Sadly, Hitchcock was wrong. College students haven't learned anything, and the topic of this episode has remained relevant to this day. While Mark's burial was predictable, I think that may have been to show that these co-eds weren't able to anticipate the foreseeable disaster because they had their beer goggles on. Giving viewers the chance to hope that Mark might be saved makes the ending cruel and truly horrifying, which makes it an enjoyable episode.

As far as the dismal presentation, it was watchable, and takes me back to the days when this was the norm for watching classic TV shows.

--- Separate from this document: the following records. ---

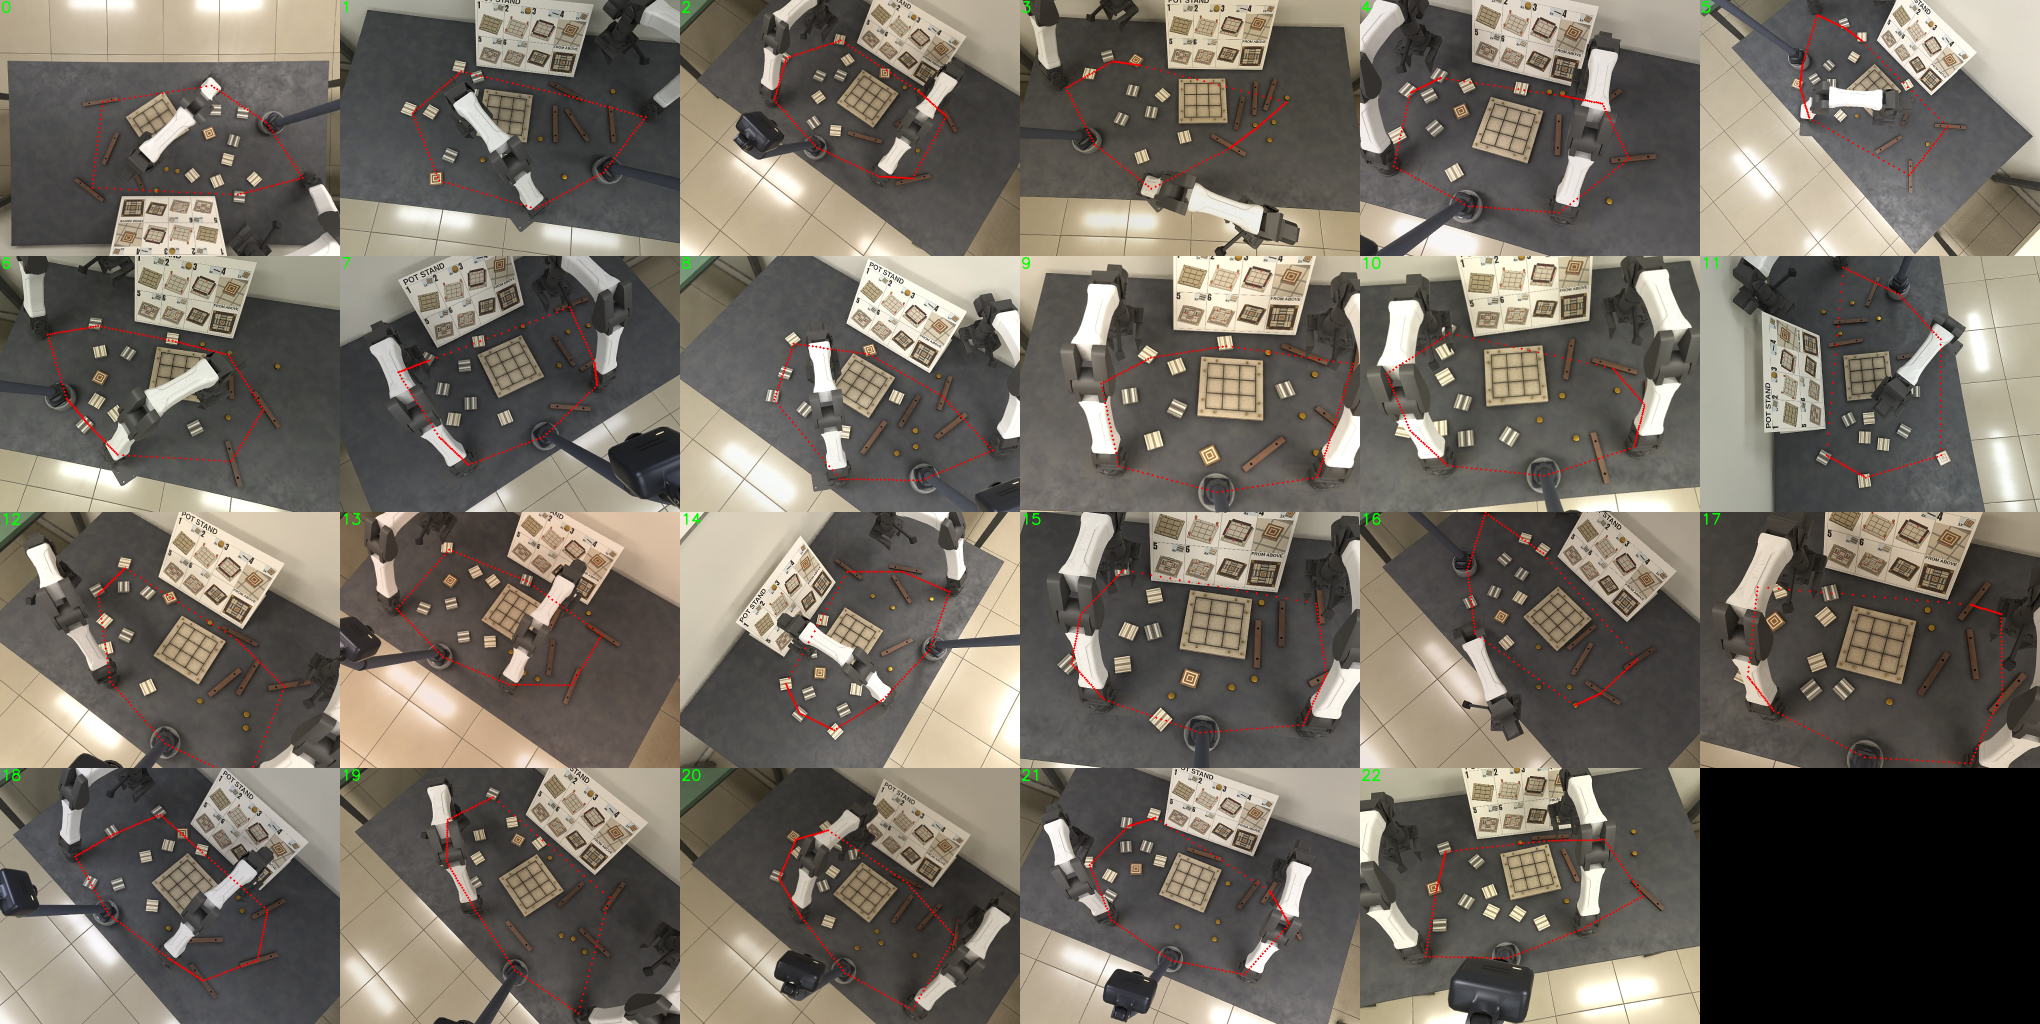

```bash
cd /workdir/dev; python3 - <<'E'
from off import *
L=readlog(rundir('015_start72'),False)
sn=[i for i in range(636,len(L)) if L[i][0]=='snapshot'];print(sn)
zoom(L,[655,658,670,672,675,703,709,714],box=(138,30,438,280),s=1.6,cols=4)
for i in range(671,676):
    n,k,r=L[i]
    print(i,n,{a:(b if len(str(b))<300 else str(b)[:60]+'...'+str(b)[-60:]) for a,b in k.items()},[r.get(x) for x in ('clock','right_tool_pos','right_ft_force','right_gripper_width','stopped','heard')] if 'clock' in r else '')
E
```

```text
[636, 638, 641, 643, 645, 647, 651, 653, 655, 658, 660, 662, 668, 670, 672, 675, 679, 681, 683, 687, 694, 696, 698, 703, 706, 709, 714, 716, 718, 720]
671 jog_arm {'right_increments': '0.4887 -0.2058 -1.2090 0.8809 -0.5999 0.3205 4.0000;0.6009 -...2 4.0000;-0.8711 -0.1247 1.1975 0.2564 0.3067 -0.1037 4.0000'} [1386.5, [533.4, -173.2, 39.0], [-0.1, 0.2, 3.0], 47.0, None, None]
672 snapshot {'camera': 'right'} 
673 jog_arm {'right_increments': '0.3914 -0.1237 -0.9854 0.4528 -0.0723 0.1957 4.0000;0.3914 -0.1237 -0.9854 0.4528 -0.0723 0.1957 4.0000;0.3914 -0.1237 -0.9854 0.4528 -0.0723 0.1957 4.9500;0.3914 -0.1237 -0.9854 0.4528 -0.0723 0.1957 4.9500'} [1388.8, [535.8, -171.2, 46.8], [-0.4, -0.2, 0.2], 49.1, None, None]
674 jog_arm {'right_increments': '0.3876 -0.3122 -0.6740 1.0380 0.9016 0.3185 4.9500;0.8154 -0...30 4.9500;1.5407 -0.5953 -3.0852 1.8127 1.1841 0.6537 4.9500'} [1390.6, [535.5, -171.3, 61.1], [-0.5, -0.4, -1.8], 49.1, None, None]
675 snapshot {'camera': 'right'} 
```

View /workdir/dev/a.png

We are all so spoiled nowadays. And like a spoiled child, I am stomping my feet and screaming for my AHP! AHP! Give me my AHP on DVD!

Joel Crothers plays well as the privileged, foolhardy prankster, just as he thrived as the villain, Nathan Forbes, on Dark Shadows. He's good when he's bad. Though I enjoy his portrayal of good, old reliable Joe Haskell, he doesn't really flourish in that role as he does with Forbes.

I learned that he started acting when he was a young kid, and appeared on more than a dozen TV series before landing a regular gig on Dark Shadows. He would go on to make regular appearances on The Edge of Night and Santa Barbara.

A fresh faced youth in 1959.

Crothers in "The Old Goat" episode from The Many Loves of Doby Gillis.

A short clip of an appearance on The Edge of Night.

1 comment:

Anonymous said...

Totally Shocking Ending!!! What A Way To Go!!! Buried Alive!!!